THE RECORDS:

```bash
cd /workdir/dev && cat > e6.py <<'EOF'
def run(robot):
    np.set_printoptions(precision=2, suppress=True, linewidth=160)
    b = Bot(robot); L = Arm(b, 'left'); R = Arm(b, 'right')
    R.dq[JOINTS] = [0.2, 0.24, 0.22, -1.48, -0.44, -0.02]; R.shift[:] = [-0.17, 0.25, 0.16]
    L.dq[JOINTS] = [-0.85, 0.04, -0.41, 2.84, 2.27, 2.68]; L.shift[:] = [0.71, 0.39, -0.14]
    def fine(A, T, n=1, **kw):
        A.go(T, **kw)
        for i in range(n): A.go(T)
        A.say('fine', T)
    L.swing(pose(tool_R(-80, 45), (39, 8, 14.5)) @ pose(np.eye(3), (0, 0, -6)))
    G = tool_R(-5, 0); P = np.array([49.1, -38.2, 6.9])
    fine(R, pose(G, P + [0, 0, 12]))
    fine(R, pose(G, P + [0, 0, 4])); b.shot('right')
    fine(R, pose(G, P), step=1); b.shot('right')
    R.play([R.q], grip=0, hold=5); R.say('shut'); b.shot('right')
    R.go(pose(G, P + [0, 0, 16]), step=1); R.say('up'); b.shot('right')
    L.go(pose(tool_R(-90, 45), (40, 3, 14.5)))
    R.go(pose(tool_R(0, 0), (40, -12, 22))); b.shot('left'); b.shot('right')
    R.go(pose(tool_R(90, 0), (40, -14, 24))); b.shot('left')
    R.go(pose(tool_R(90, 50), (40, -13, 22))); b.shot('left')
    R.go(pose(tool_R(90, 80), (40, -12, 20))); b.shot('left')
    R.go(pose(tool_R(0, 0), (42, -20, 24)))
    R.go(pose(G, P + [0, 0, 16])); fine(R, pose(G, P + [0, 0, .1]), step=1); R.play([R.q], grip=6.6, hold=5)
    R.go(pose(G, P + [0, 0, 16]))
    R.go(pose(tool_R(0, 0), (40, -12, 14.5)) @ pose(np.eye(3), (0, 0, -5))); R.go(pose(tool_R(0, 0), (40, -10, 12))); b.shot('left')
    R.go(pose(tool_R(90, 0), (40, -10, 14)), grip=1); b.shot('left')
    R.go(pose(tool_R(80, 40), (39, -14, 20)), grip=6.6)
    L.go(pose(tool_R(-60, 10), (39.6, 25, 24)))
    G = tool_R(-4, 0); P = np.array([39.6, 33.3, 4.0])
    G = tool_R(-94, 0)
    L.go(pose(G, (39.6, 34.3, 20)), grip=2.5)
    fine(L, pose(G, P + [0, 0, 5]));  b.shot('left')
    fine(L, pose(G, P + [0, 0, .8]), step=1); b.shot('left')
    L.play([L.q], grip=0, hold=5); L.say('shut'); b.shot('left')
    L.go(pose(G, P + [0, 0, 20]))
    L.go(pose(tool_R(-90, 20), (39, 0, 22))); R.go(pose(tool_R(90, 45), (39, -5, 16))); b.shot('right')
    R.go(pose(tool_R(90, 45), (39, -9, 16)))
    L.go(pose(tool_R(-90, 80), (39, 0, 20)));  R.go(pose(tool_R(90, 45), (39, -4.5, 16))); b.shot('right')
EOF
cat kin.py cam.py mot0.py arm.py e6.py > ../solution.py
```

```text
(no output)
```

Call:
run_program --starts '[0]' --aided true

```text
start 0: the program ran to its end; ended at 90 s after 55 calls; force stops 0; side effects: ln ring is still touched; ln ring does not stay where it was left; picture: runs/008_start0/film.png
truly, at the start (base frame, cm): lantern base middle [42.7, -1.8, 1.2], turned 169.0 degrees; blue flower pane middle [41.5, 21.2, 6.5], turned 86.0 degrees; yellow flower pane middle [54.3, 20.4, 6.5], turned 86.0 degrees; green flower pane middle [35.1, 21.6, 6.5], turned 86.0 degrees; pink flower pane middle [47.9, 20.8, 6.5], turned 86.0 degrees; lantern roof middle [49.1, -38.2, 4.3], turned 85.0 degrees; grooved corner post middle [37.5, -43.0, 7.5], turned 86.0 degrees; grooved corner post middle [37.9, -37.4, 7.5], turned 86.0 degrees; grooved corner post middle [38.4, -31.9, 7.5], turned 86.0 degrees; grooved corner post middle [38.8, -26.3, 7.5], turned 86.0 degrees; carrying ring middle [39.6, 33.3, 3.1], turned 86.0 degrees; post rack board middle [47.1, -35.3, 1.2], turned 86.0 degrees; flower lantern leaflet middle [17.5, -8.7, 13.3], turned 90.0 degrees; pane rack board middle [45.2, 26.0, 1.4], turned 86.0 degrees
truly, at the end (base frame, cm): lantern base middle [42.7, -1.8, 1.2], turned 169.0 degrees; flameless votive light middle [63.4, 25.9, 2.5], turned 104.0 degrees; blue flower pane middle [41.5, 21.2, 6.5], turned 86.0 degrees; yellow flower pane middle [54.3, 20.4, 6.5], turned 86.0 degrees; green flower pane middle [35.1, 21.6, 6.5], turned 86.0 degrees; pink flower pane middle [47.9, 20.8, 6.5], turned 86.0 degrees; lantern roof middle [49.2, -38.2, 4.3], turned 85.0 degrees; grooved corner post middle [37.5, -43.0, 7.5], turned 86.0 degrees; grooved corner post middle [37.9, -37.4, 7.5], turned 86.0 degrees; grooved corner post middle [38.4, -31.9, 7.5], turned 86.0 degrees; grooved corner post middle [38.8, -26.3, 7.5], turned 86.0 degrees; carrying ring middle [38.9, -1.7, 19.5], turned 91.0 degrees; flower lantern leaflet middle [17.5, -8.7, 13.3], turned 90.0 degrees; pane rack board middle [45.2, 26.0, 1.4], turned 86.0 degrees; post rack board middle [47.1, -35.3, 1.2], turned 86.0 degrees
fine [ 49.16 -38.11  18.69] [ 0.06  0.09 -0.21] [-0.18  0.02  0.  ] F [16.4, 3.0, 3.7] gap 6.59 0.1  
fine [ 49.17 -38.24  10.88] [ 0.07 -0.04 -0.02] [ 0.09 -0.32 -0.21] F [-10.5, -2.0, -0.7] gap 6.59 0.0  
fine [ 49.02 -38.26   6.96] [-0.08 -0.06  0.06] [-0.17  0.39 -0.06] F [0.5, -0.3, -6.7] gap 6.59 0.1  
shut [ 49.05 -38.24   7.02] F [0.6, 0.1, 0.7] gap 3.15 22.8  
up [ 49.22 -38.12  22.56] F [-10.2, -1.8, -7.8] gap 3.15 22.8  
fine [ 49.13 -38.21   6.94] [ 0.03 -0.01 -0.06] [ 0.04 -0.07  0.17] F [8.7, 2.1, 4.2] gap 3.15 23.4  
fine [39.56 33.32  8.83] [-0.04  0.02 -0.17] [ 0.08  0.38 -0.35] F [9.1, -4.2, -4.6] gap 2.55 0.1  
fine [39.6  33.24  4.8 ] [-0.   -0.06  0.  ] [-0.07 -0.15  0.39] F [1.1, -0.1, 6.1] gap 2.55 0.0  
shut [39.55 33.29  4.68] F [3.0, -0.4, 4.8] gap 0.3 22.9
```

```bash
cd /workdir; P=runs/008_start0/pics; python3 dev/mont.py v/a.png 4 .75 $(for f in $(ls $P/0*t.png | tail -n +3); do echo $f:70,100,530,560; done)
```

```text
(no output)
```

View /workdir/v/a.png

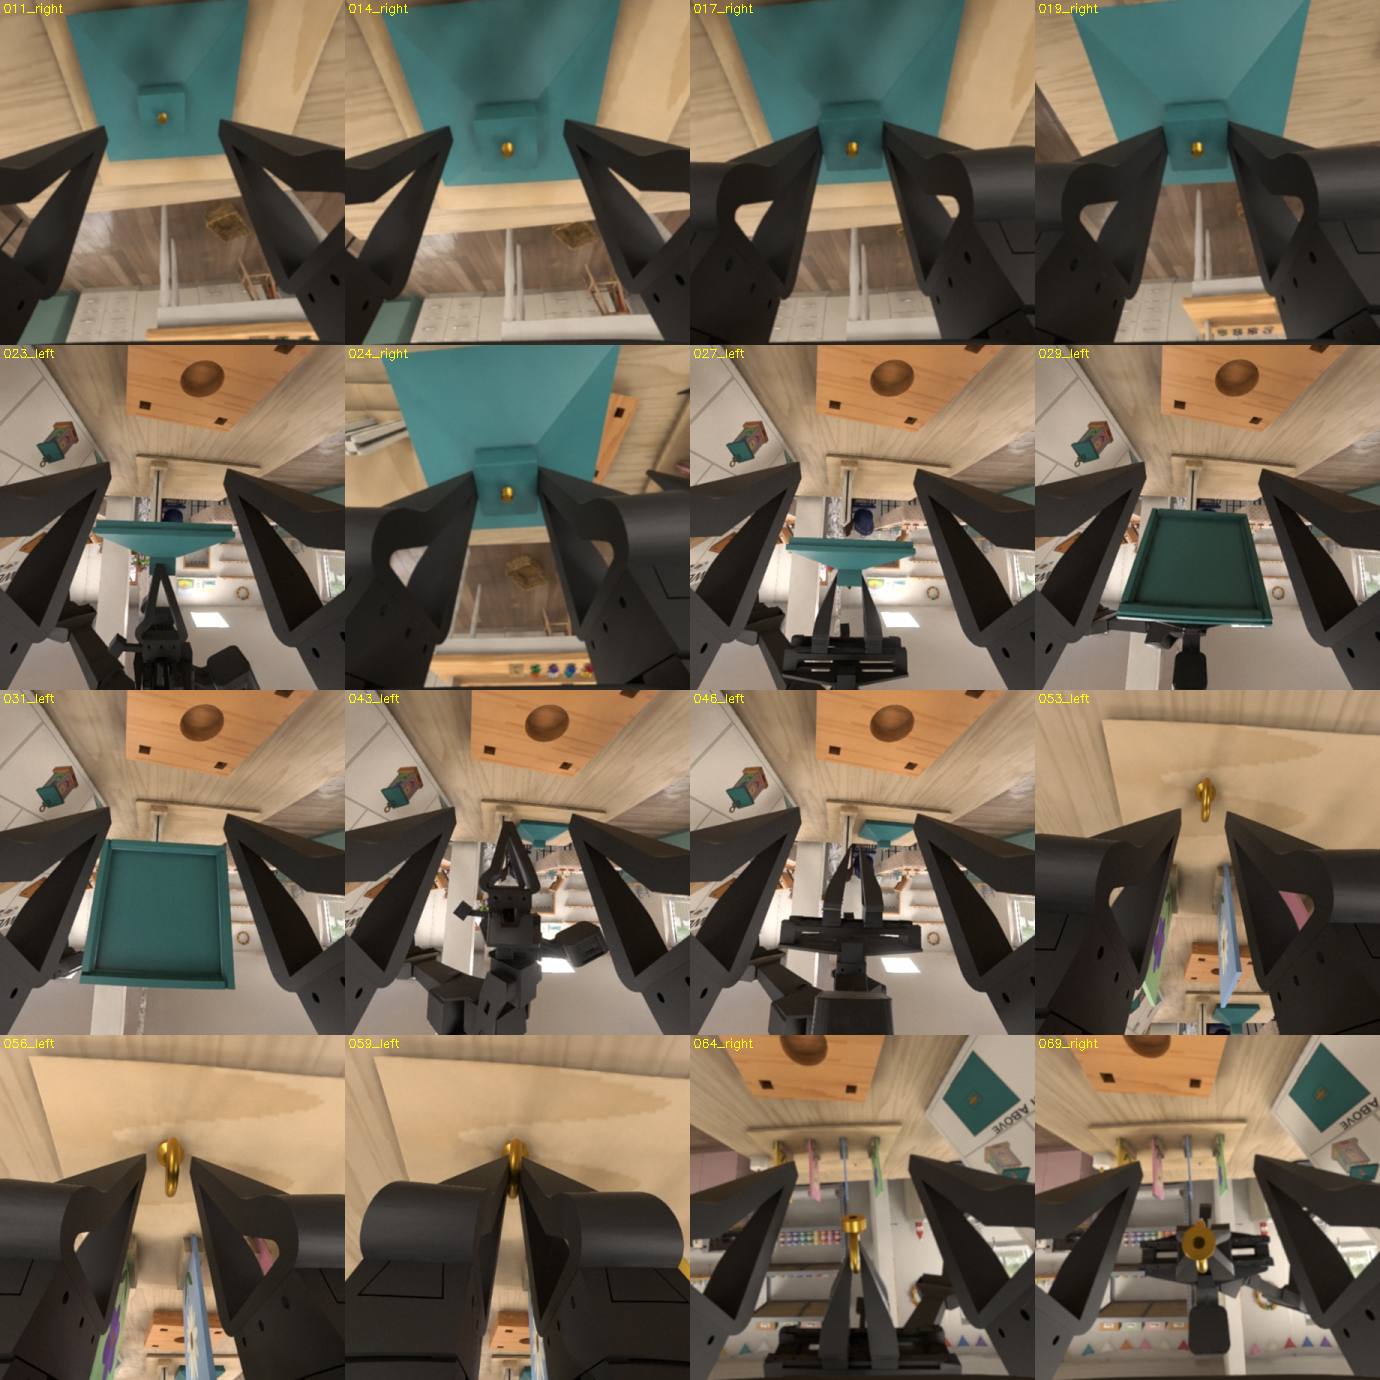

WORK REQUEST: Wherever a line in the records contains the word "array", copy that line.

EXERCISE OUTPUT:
    G = tool_R(-5, 0); P = np.array([49.1, -38.2, 6.9])
    G = tool_R(-4, 0); P = np.array([39.6, 33.3, 4.0])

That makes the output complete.